Characteristics of Bubble Sort

  • Simple Implementation: Bubble Sort is straightforward to implement, making it easy to understand and code, suitable for educational purposes and small datasets.
  • Comparison-Based: It relies on pairwise comparisons between adjacent elements to sort the array, comparing and swapping elements until the array is sorted.
  • Inefficient for Large Datasets: Bubble Sort's time complexity of O(n^2) makes it inefficient for large datasets, as it involves nested loops and multiple passes through the array.
  • Stable Sorting Algorithm: Bubble Sort preserves the relative order of equal elements, making it a stable sorting algorithm.
  • Space Complexity: Bubble Sort has a space complexity of O(1), as it sorts the array in place without requiring additional memory.
  • Adaptive Nature: While generally inefficient, Bubble Sort can be adaptive for nearly sorted arrays, requiring fewer iterations to complete sorting.

Advantages of Bubble Sort in C++

Programmers widely use bubble sort; let us look at its advantages.

  • The primary advantage of the bubble sort is that it is popular and easy to implement. 
  • In the bubble sort, elements are swapped in place without using additional temporary storage. 
  • The space requirement is at a minimum

Disadvantages of Bubble Sort in C++

Here are some disadvantages of using bubble sort as your sorting algorithm.

  • The main disadvantage of the bubble sort is that it does not deal well with a list containing a huge number of items. 
  • The bubble sort requires N2 processing steps for every N number of elements to be sorted. 
  • The bubble sort algorithm is unsuitable for real-life applications, only academic purposes.

 Also Read - Selection Sort in C

Frequently Asked Questions

What is the use of bubble sort?

A Bubble sort are used for typical small datasets and educational . It is frequently used for small or nearly sorted datasets, is easy to apply, and aids in the teaching of sorting ideas. However, in practical applications, it is incredibly inefficient for larger datasets.

What are the five steps of the bubble sort algorithm?

The Bubble Sort method compares nearby entries in an array, swaps them if they are out of order, and then repeats this procedure for every pair of elements from the start to the end of the array. This keeps happening until no further swaps are required.

Why is it called bubble sort?

Bubble Sort is named so because during each iteration, smaller or larger elements "bubble" to their correct positions, similar to bubbles rising to the surface in water. This sorting algorithm repeatedly compares adjacent elements and swaps them if they are in the wrong order, gradually moving larger elements towards the end of the array.

Is bubble sort a stable algorithm?

Yes, the bubble sort algorithm is stable.

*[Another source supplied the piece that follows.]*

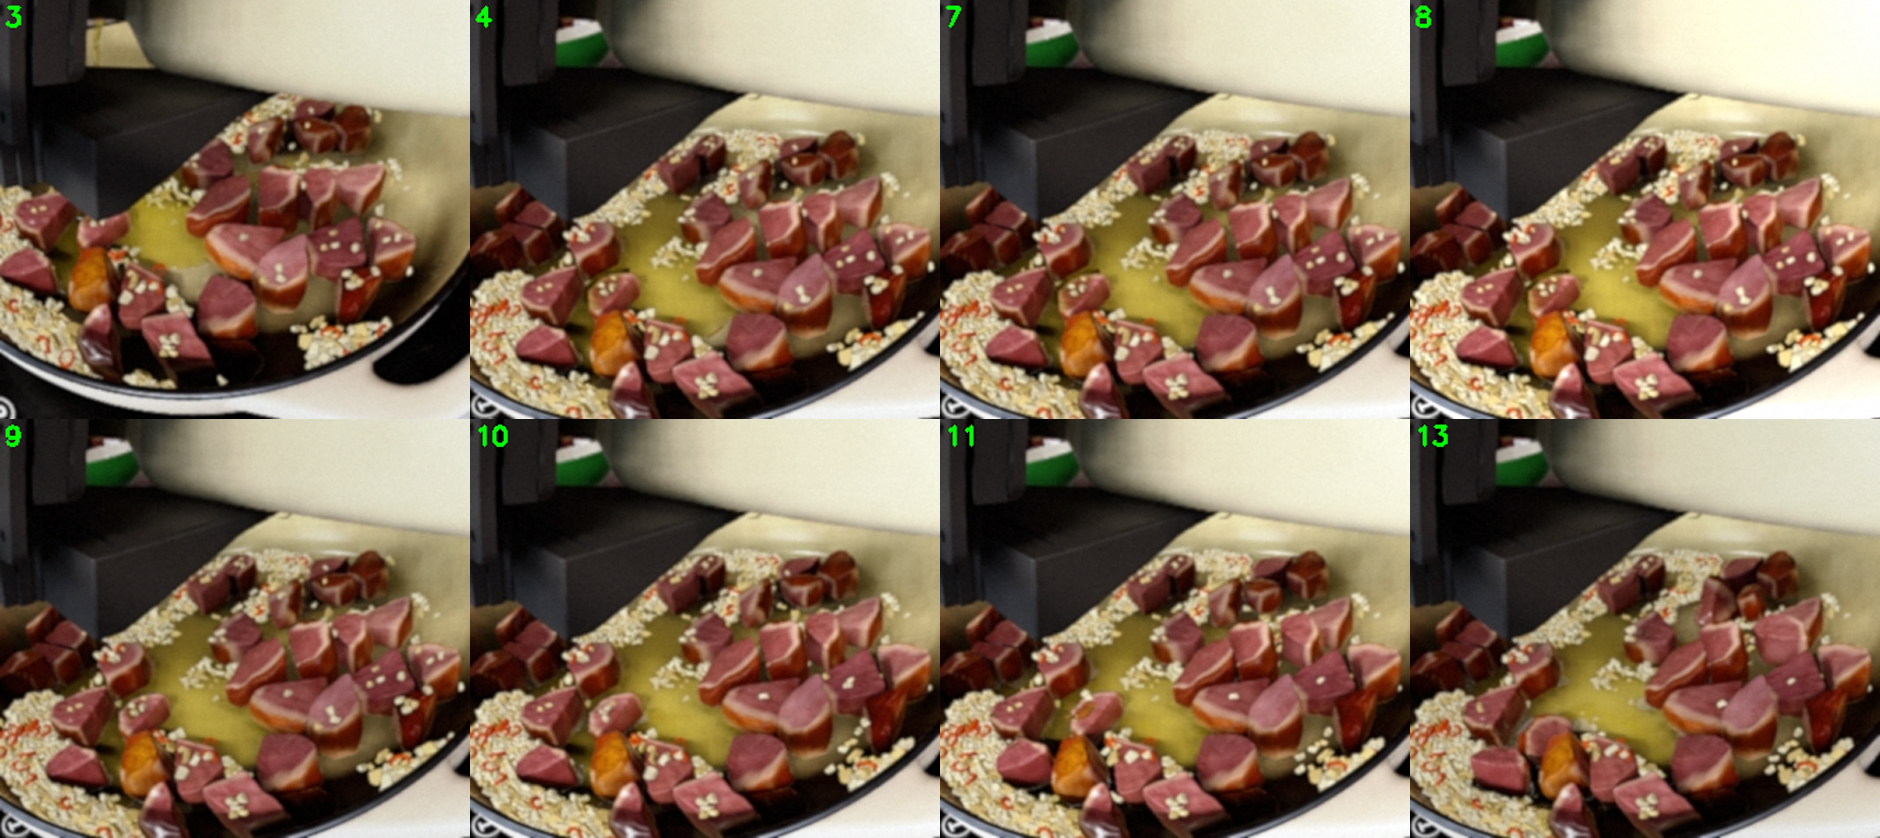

A stable sorting algorithm means that two elements with equal keys are in the same order in the sorted array as in the unsorted input array.

How many loops do we need for a bubble sort algorithm?

To sort an array containing elements, the bubble sort algorithm generally requires n-1 iterations of a loop to sort the array. In each iteration, the algorithm compares the adjacent elements and swaps them in case of wrong order.

Conclusion

In conclusion, we learned what Bubble Sort in C++ is and how it works. We looked at the two ways we can implement it - the Brute force and Optimized methods. We saw the time and space complexity as well.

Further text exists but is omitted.